These questions have been burning in my mind for a while, as I really want to learn backcountry skiing myself. But fear not, because we have Erin here to answer all our questions about getting started in backcountry skiing.
First off, who is Erin and what makes her an expert?
Erin currently lives in Bellingham, Washington, which gives her close proximity to the mountains of the West Coast. It wasn’t always like that though; in fact, Erin grew up resort skiing the modest hills of Minnesota.
“I am originally a flatlander who learned how to ski on a single rope tow at the age of 10 at Como Park in St. Paul, Minnesota. During my early years of skiing, I joined a Developmental Race Team at Wild Mountain in Taylors Falls, MN and taught ski lessons on the weekends throughout high school. My family visited all of the local ski resorts in Minnesota and then eventually traveled out of state to the upper peninsula of Michigan and eventually to Colorado.”
“My sister and l lived for these trips and continued the tradition of traveling to Colorado through high school and college. I moved to Washington state in 2013 and discovered backcountry skiing.”
“I just love climbing mountains and skiing down. The feeling is pure joy and freedom, strength and accomplishment. Backcountry skiing has definitely become my biggest passion!” Sounds like something we should all get involved in! The question is how (read on for the answer).
What is backcountry skiing (and what is it not)?
Before we dive in further, let’s take a minute to address what backcountry skiing really is, as there tends to be some misconceptions about it. As Erin puts it, “if you asked me 6 years ago what backcountry skiing was, I would not have known how to answer. I used to think backcountry skiing was helicopter assisted.” In her mind (and likely ours too), “skiers were dropped on the top of the mountain to ski big lines down to the valley bottom. Something unattainable, a little crazy, and only seen in the movies.”
But as it turns out, backcountry skiing is much more than that (and also much more accessible).
“Backcountry skiing is working hard. It’s climbing uphill to earn your turns back down the mountain. Backcountry skiing requires skis with special bindings and boots that allow you to walk uphill with free heels and skins.” For those unfamiliar, skins are grippy material that go on the bottom of your skis to help you ski uphill. “Once you reach your destination, you take the skins off, lock down your heels, and ski down.”
“Not only is there special gear involved with the sport but also route planning, navigation and terrain selection.” While it may require a lot of learning and hard work, thankfully you can go backcountry skiing without hiring a helicopter!
First step: become a competent skier
“I would recommend learning how to ski at the resort prior to venturing in the backcountry. There are so many other elements to consider in the backcountry aside from learning to ski.”

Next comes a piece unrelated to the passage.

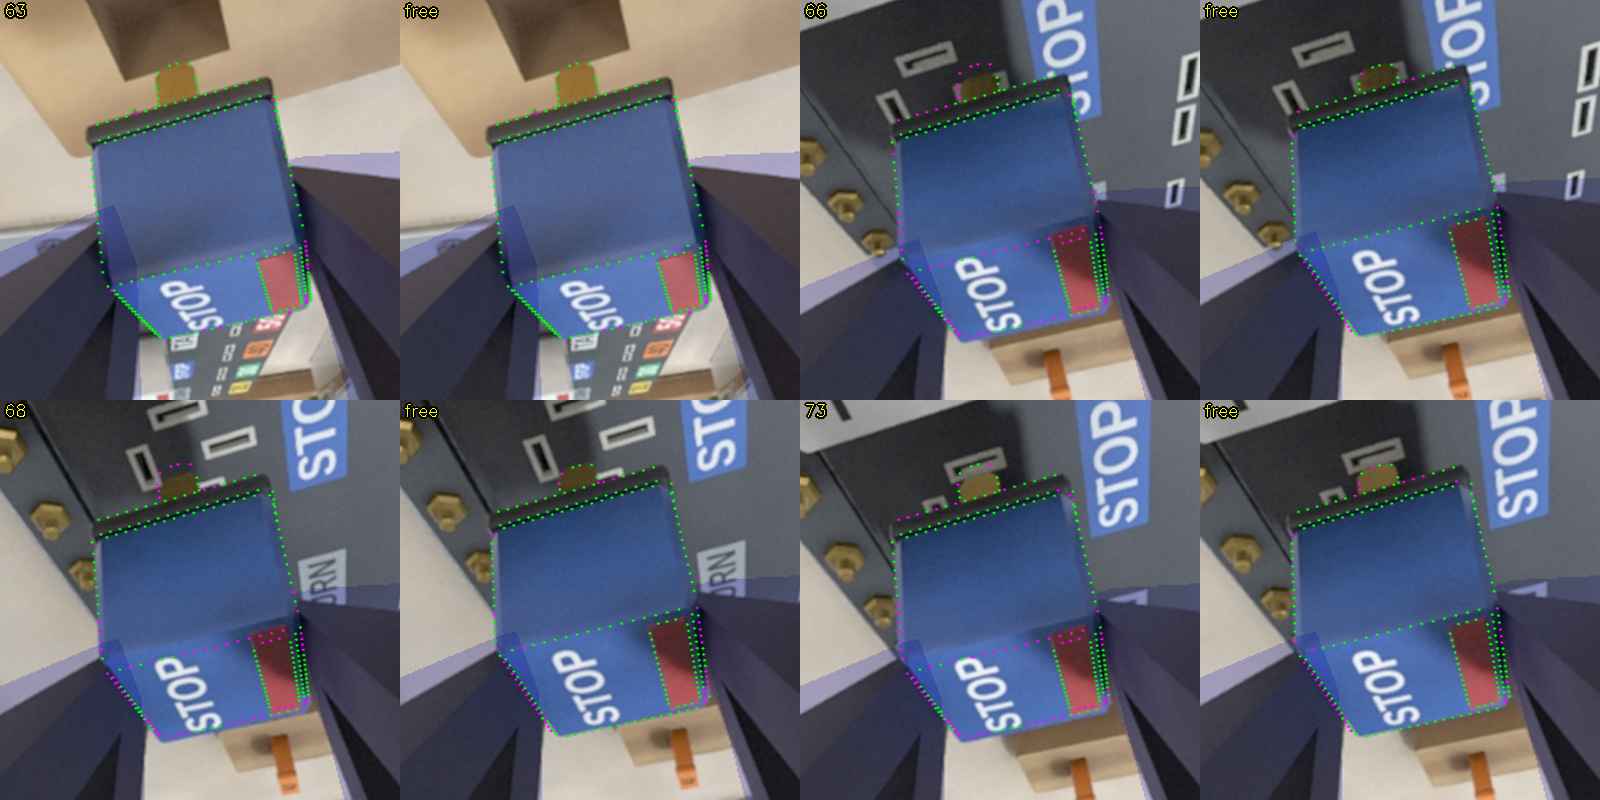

“I think it’s pretty essential to be comfortable skiing all different types of terrain and all different textures of snow as well. Here in the Pacific Northwest, our snow pack can be a bit heavy and variable. If someone is having difficulty skiing in these conditions, it can jeopardize the safety of the group.”
“I also have to say, it takes a lot more work to ski uphill to get enough downhill to adequately learn how to manage these variable conditions in the backcountry. That’s why I’m a huge proponent to learning how to ski at the resort first before venturing into the backcountry. Get a season pass to a resort and take as many runs as possible to become a competent and confident skier on the downhill in a variety of different types of terrain and snow conditions.”
Next step: get avalanche training
Once you feel comfortable skiing, it’s time to get some training to prepare you for the backcountry. Here’s what Erin has to say about avalanche safety.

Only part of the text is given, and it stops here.